A week later, there’s a knock on her door and Adrien sheepishly bearing five flowerpots in his arms outside asking do you want these, I bought too many for my place and thought maybe you’d like them instead?
Marinette ends up adopting all five blooming flowerpots and doggedly keeps them alive despite her atrocious track record with plants, all the while plotting ways to outdo this act of kindness because she knows exactly what this is: a competition.
(I don’t think that was the point- Nino feebly tries to convince Marinette otherwise when she comes over to borrow some tools, but it’s a lost cause.

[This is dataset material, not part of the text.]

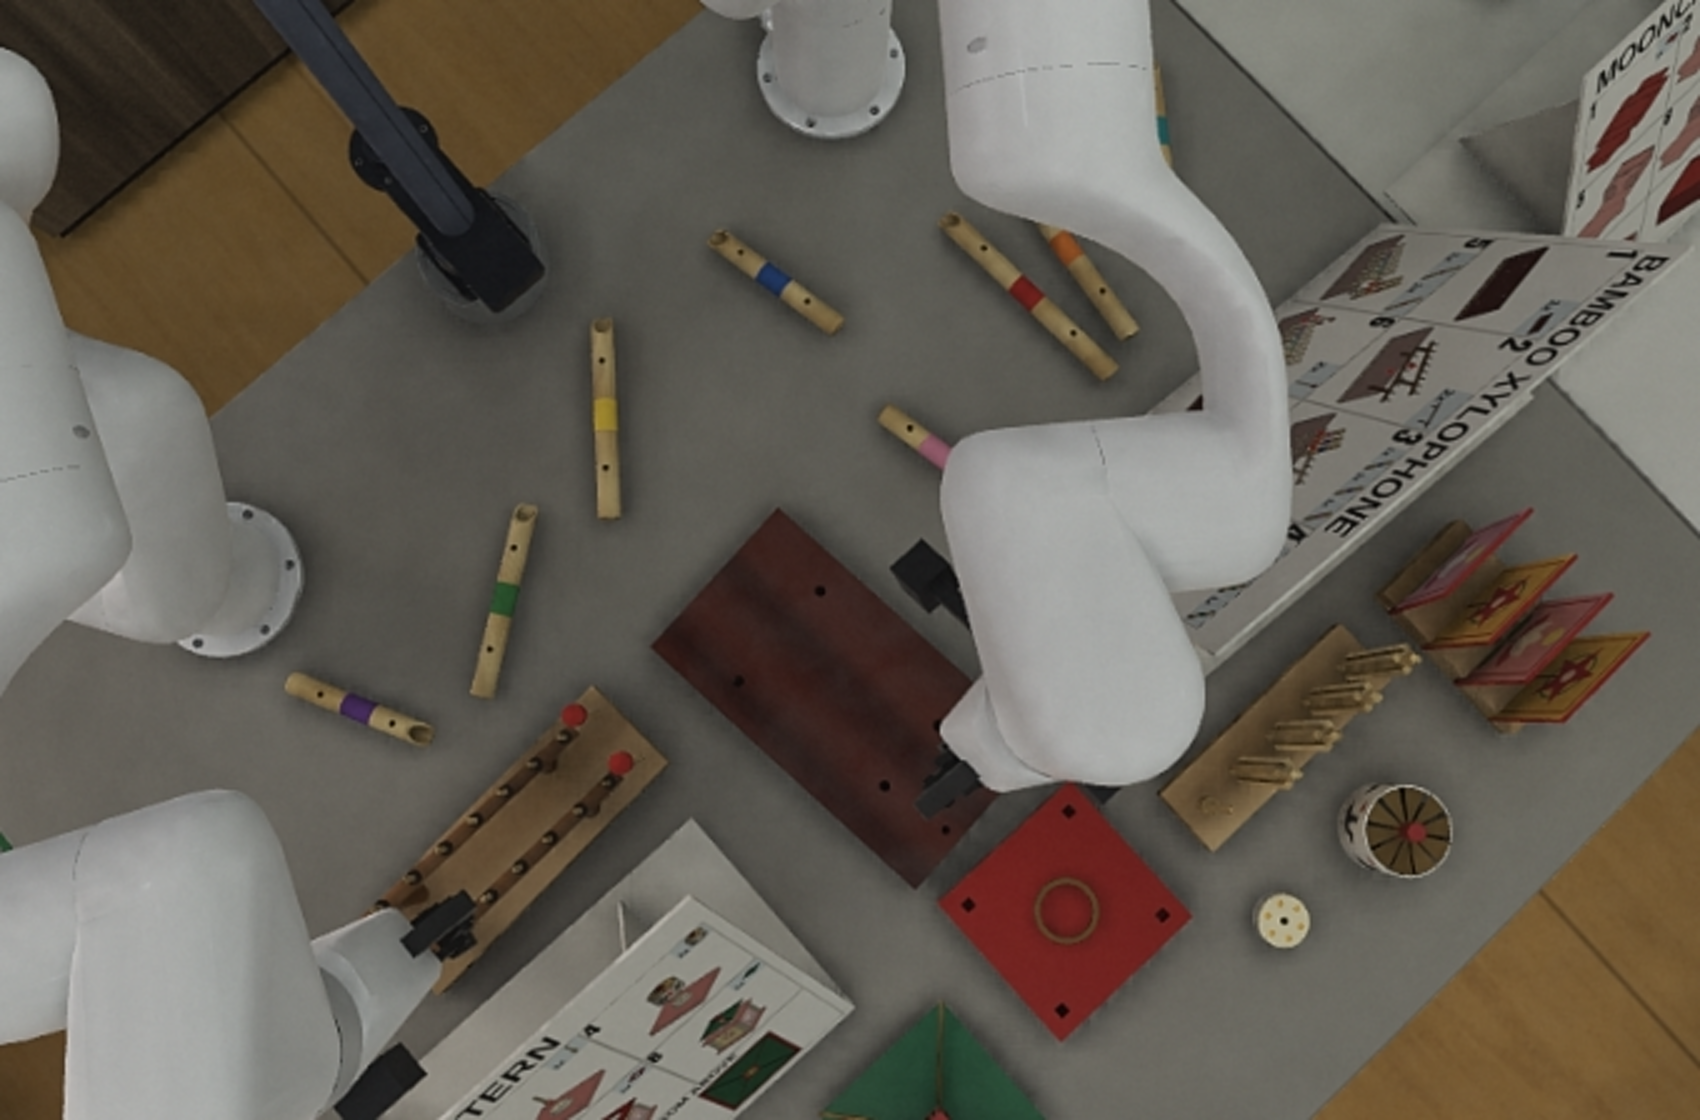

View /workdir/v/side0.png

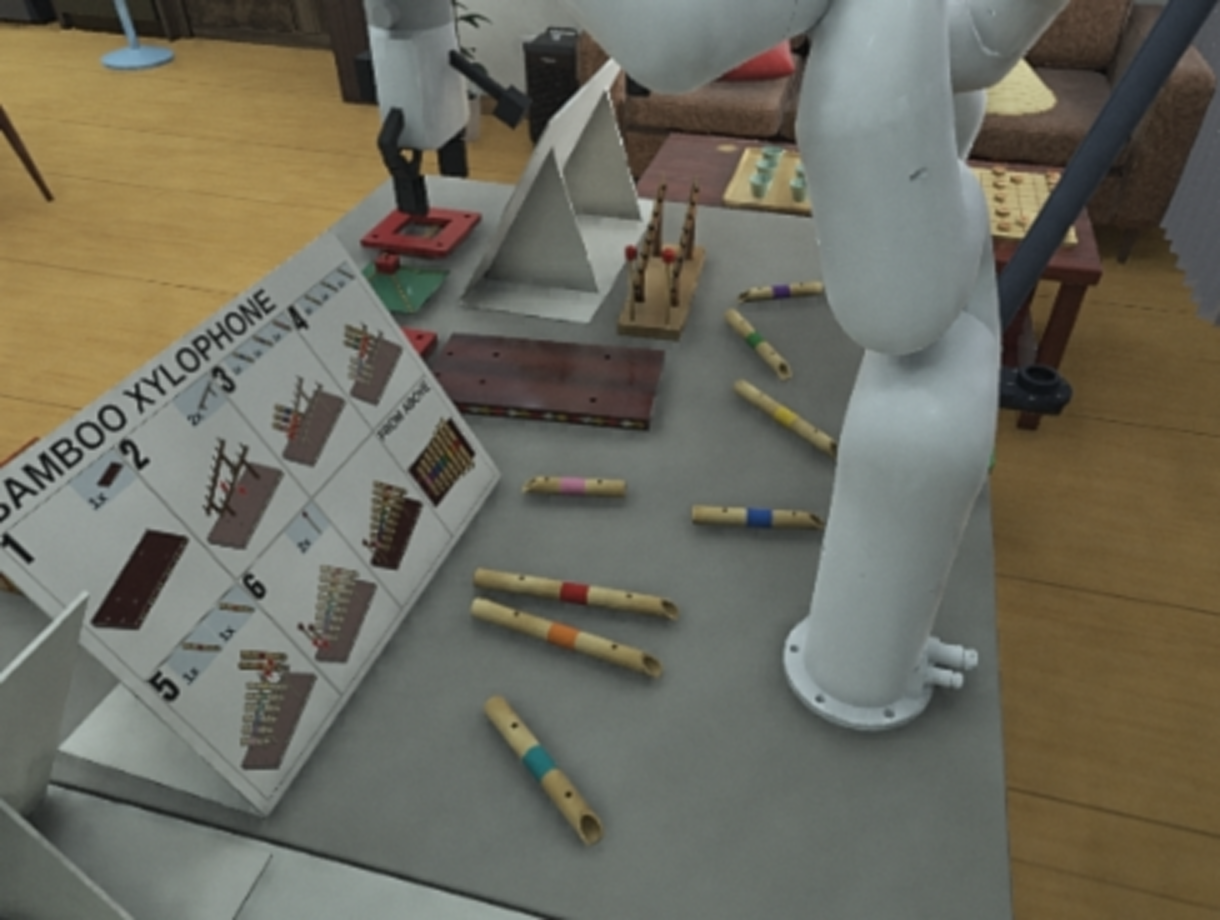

He knows that particular gleam in her eyes all too well and can only pray that her new neighbour is ready for the challenge.)
So, she more or less invites herself into Adrien’s apartment and single-handedly fixes the sputtering water pressure of his shower and the leaky pipes under the sink because my apartment does this too and it drives me nuts so I thought you could use a hand!
Adrien merely laughs and thanks her by knocking on her door when a sudden storm blows the power out through the whole building. A basket of flashlights, candles, and blankets swings neatly from his arm. Just in case, he grins, you don’t have any and need a little something extra. He’d even slipped a pair of fuzzy slippers at the bottom, that cheat.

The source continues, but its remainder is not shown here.